There is a longstanding understanding of the necessity within an OAuth 2/OpenID Connect environment of preventing confusion between client IDs and User/Subject IDs. For example, RFC 9068 says

Authorization servers should prevent scenarios where clients can affect the value of the "sub" claim in ways that could confuse resource servers. For example, if the authorization server elects to use the client_id as the "sub" value for access tokens issued using the client credentials grant, the authorization server should prevent clients from registering an arbitrary client_id value, as this would allow malicious clients to select the sub of a high-privilege resource owner and confuse any authorization logic on the resource server relying on the "sub" value. For more details, please refer to Section 4.14 of [OAuth2.Security.BestPractices].

To prevent cross-JWT confusion, authorization servers MUST use a distinct identifier as an "aud" claim value to uniquely identify access tokens issued by the same issuer for distinct resources.
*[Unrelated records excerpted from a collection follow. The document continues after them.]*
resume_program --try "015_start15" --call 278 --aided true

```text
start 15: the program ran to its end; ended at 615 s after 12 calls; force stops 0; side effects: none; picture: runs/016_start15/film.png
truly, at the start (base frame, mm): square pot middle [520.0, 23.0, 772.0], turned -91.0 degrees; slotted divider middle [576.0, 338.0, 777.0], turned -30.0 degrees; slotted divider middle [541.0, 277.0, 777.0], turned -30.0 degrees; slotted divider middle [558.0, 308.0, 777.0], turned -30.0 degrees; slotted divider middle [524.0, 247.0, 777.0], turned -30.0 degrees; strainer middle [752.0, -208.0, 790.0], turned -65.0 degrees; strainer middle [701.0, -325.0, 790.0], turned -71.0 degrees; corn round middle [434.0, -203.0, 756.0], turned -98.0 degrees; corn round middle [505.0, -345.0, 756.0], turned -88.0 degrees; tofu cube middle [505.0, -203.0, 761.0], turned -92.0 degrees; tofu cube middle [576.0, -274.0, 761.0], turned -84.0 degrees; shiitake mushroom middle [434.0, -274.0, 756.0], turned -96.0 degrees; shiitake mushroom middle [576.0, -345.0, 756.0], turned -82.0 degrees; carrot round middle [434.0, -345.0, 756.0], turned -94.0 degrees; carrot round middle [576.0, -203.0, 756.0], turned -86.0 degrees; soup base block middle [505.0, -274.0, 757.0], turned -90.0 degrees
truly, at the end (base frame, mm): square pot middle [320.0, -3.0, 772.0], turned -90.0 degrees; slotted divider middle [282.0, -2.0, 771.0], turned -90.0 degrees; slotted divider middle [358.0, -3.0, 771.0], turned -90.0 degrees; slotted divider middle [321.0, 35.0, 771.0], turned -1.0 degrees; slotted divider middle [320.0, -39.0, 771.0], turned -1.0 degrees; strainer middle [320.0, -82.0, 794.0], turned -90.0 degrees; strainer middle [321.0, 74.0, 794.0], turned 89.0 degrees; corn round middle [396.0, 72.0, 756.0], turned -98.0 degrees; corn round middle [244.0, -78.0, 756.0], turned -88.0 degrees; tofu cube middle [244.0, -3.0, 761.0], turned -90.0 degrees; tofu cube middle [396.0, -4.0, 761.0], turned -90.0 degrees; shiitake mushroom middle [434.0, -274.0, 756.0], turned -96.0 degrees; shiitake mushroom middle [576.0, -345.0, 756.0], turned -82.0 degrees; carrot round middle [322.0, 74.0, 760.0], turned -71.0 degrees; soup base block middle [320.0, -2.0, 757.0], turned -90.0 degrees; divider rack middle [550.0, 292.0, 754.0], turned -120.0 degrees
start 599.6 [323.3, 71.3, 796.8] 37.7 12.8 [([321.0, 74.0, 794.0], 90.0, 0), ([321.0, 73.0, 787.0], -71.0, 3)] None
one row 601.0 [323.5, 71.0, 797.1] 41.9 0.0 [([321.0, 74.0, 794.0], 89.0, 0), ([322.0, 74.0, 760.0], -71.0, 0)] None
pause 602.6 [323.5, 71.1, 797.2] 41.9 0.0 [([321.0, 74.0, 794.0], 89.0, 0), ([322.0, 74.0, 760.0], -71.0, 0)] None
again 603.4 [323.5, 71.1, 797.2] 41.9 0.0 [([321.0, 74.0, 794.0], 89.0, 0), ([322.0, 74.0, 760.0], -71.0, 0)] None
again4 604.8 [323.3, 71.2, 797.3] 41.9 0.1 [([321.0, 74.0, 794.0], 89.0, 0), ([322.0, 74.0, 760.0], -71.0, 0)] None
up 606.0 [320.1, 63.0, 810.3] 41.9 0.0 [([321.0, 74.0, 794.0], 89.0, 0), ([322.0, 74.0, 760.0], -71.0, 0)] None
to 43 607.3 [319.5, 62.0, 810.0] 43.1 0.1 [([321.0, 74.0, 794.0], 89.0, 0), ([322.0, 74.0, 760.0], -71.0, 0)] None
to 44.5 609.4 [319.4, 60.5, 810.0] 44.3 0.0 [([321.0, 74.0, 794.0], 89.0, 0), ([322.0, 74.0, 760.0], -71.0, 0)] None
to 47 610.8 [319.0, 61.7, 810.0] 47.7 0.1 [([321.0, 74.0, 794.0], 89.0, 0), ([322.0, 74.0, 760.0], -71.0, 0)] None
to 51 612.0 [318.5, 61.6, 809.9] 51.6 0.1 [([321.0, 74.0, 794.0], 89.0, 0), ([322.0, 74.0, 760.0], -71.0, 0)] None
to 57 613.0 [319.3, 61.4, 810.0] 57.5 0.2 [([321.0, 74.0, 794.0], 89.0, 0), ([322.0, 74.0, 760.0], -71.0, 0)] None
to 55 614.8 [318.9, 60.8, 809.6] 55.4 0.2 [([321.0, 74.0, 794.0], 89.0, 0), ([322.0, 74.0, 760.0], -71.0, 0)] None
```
For more details on cross-JWT confusion, please refer to Section 2.8 of [RFC8725].

Authorization server implementations may put client IDs in the sub (client credentials grant), client_id (RFC 9068 style access tokens), and aud (OIDC ID tokens) claims. In addition they may put relying party identifiers, typically URLs, in the aud cliam of both access tokens and ID tokens.

To put it simply: an OAuth 2.0/OIDC implementation may already be using URLs as identifiers in ways that could cause confusion with the client identifier schemes introduced in this specification. As defined at present, there is no way of identifying whether the prefix is a Client Identifier Prefix or a URL scheme.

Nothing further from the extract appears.